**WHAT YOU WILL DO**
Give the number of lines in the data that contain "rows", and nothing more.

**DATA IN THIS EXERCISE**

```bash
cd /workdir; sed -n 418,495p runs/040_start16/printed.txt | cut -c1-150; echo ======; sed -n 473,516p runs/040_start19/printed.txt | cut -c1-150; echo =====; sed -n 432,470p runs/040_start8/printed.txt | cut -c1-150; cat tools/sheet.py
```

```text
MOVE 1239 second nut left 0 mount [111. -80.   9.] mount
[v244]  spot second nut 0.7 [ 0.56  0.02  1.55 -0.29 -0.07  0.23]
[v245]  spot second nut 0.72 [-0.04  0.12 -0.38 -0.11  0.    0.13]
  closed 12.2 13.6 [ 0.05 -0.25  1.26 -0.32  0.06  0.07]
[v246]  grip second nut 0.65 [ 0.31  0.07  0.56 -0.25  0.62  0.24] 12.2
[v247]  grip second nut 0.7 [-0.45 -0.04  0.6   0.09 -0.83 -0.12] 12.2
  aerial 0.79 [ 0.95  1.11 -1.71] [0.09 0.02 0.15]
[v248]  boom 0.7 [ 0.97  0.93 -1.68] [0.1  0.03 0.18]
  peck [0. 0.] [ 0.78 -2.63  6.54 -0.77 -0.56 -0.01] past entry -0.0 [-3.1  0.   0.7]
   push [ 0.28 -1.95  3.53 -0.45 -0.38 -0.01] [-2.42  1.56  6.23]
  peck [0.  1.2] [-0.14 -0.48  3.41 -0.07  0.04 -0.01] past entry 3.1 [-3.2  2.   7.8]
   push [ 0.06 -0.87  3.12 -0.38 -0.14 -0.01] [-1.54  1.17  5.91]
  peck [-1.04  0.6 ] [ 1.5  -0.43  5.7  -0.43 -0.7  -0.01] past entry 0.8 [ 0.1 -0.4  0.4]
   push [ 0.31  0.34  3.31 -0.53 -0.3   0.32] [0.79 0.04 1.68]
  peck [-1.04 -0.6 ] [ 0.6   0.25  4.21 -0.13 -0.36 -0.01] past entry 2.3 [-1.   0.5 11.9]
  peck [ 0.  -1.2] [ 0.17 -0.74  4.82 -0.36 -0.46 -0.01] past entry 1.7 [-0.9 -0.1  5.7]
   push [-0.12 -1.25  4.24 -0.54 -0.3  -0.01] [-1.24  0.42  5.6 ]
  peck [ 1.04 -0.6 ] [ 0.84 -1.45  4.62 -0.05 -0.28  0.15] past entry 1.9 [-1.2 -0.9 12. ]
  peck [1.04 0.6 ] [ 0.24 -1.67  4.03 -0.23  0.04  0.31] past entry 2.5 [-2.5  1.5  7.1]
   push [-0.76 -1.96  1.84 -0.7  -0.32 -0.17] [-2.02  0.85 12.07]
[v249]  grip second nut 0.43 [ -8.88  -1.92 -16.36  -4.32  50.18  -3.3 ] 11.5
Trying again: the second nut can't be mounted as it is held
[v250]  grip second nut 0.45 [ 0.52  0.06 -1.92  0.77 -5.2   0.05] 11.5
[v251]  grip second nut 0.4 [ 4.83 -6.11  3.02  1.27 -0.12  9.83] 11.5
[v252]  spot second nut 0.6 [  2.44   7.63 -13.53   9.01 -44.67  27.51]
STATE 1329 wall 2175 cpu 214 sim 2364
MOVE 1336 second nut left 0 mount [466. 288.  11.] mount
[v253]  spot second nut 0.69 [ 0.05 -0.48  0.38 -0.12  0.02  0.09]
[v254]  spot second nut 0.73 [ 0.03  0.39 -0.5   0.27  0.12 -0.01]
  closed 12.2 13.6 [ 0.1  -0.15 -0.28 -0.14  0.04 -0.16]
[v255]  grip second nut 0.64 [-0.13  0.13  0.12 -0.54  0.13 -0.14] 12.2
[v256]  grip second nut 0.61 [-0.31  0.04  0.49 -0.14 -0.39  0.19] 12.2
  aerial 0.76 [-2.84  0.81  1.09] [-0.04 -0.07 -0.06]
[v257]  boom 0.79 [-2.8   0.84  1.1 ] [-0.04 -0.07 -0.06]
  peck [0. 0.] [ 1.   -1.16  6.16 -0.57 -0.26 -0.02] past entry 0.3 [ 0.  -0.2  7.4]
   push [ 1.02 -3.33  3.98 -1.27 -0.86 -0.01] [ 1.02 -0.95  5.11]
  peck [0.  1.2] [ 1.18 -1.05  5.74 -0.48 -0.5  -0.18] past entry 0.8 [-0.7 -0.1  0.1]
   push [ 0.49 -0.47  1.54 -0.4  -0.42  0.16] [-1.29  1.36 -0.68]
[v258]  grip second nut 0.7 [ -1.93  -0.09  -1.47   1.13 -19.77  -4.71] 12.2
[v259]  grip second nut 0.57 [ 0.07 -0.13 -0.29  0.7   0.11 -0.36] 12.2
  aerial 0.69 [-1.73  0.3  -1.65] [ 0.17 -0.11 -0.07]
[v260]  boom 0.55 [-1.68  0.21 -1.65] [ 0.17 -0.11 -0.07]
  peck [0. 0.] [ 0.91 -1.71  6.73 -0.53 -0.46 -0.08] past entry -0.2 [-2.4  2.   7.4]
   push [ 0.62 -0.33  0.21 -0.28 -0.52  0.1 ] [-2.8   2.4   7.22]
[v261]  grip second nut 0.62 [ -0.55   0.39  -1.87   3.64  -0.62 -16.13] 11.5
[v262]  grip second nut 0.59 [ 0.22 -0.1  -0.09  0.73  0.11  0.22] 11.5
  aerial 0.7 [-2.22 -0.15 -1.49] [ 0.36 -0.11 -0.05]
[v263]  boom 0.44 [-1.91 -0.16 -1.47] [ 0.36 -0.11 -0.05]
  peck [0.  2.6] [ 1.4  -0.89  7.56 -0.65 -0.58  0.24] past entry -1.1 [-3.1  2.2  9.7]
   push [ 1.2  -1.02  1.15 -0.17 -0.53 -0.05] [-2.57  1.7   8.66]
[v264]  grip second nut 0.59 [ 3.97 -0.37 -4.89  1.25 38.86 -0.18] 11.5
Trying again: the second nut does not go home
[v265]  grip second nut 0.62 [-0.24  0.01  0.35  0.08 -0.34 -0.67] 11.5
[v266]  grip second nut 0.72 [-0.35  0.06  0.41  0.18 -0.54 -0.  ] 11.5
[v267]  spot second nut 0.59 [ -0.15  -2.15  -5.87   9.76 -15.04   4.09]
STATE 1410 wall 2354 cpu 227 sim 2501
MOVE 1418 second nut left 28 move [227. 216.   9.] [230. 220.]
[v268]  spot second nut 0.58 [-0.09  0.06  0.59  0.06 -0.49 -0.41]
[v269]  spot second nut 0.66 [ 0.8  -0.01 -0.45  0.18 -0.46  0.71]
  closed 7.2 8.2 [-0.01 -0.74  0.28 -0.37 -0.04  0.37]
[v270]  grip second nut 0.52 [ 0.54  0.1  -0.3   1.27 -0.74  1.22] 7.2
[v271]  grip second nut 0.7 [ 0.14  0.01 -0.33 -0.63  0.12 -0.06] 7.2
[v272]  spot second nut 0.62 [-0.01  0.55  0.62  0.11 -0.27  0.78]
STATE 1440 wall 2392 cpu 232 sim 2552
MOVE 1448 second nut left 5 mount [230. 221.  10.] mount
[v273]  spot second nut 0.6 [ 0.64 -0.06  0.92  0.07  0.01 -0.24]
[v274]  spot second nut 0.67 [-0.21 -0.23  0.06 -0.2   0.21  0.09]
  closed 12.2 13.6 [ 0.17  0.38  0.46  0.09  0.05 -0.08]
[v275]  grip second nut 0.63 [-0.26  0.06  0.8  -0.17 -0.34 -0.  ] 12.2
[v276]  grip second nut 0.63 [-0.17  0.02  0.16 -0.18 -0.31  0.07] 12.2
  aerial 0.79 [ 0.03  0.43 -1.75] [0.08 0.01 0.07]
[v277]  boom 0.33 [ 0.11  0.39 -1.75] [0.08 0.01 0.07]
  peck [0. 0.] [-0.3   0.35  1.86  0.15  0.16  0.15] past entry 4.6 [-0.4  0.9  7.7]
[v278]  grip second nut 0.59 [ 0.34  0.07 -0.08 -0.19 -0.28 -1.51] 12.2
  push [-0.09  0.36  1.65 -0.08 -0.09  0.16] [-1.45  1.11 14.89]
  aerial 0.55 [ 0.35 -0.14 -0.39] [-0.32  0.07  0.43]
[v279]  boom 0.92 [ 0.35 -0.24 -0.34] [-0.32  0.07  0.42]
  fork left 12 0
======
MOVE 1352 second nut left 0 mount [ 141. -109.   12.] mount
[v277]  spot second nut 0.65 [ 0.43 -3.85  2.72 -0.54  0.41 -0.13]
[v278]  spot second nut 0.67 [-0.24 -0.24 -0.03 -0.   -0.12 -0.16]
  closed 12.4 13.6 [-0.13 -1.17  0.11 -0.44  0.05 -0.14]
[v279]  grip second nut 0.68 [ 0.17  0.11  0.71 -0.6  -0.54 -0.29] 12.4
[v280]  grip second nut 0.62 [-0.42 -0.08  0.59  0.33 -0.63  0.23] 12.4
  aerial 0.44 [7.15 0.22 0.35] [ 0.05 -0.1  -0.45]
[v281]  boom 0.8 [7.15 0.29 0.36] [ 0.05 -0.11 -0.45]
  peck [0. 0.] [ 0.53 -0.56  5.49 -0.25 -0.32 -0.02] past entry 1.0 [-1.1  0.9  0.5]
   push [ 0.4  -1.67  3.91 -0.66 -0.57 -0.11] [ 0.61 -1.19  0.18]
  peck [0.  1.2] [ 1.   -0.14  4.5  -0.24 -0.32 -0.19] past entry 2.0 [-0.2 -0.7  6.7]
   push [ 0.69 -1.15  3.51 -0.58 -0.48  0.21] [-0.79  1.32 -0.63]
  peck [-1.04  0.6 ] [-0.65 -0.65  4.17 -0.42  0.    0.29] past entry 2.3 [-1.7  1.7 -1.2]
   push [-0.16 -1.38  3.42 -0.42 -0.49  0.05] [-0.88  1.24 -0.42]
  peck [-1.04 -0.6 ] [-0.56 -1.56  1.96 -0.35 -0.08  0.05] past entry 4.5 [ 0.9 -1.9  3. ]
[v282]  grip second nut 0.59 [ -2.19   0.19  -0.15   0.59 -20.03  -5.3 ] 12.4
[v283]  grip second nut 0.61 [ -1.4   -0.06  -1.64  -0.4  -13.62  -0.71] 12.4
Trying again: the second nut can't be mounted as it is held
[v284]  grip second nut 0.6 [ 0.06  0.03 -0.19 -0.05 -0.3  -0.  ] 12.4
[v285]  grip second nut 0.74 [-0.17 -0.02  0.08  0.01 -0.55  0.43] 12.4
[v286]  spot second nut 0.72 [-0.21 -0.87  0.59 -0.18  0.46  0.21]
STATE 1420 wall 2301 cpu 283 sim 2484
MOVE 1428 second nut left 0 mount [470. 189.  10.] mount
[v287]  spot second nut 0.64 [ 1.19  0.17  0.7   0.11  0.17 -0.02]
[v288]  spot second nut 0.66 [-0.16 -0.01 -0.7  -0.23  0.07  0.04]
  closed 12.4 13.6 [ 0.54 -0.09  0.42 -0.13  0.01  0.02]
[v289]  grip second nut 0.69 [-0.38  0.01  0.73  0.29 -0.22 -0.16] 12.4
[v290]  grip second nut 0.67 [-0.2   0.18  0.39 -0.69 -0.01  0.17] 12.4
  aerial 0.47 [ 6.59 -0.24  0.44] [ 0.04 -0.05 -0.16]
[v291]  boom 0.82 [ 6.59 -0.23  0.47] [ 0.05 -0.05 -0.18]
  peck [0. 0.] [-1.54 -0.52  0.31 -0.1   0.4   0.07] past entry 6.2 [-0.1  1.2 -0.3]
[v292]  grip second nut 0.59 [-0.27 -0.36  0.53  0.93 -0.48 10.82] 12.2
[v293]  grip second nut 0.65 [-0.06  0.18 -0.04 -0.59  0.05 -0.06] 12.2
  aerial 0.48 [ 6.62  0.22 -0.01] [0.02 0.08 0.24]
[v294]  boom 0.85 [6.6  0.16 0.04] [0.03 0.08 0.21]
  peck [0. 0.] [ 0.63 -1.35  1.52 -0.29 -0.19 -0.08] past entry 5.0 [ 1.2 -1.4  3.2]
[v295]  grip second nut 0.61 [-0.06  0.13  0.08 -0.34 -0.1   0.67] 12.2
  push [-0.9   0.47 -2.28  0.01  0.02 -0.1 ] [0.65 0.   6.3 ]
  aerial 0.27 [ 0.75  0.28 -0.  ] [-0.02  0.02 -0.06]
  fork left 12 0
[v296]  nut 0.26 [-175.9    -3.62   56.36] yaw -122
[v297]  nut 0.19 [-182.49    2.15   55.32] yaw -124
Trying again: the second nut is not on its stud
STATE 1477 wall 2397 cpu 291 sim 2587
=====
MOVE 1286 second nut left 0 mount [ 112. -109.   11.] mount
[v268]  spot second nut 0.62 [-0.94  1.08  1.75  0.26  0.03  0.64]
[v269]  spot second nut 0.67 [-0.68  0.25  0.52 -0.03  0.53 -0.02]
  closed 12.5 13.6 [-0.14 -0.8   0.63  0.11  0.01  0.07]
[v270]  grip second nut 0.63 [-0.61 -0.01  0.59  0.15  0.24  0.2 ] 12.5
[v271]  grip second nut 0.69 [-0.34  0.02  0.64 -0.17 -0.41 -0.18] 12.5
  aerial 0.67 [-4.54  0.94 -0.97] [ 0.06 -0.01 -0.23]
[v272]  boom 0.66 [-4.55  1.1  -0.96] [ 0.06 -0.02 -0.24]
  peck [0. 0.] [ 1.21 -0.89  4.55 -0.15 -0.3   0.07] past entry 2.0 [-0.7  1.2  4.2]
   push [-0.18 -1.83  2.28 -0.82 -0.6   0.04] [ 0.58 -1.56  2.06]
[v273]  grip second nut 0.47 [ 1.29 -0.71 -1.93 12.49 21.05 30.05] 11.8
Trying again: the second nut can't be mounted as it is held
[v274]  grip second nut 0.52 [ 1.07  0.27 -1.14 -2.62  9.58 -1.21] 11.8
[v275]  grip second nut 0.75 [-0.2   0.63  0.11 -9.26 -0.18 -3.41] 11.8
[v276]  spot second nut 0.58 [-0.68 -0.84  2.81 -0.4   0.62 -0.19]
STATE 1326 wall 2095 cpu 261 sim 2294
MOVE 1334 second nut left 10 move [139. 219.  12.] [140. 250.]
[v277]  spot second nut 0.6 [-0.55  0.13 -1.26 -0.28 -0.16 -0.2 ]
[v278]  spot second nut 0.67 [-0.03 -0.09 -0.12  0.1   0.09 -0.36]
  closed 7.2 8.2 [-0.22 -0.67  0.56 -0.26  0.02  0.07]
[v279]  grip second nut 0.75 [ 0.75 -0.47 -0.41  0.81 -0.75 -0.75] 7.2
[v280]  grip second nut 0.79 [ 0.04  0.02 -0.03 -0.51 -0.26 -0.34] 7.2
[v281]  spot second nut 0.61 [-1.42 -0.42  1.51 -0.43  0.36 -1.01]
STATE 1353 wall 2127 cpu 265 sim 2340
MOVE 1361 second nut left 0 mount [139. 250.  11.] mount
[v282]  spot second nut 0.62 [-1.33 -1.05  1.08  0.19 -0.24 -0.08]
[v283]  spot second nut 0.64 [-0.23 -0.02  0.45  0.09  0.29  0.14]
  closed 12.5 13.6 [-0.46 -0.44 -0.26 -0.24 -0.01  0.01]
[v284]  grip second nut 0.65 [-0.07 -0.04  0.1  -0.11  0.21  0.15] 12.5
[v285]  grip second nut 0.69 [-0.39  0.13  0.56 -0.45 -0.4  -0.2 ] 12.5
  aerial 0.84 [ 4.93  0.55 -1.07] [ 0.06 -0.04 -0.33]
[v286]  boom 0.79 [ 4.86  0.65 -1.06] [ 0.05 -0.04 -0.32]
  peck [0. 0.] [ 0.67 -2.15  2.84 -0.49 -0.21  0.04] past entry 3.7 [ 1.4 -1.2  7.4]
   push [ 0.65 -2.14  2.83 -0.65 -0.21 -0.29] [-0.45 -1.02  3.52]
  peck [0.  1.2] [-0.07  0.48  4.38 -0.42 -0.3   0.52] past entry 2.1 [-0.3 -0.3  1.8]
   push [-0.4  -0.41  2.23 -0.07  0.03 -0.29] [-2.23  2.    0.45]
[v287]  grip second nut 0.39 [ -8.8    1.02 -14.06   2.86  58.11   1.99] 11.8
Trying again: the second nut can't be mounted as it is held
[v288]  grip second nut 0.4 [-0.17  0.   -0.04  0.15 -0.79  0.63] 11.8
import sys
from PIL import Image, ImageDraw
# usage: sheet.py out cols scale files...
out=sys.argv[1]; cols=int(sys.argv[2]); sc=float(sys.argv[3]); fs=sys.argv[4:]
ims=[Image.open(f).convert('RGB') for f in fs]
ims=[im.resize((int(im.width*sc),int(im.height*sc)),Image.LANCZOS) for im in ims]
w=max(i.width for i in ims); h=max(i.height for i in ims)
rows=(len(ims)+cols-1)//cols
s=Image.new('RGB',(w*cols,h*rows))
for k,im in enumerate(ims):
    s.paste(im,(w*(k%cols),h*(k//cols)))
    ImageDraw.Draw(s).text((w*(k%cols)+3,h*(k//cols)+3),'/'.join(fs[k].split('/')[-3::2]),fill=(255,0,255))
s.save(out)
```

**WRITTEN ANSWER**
2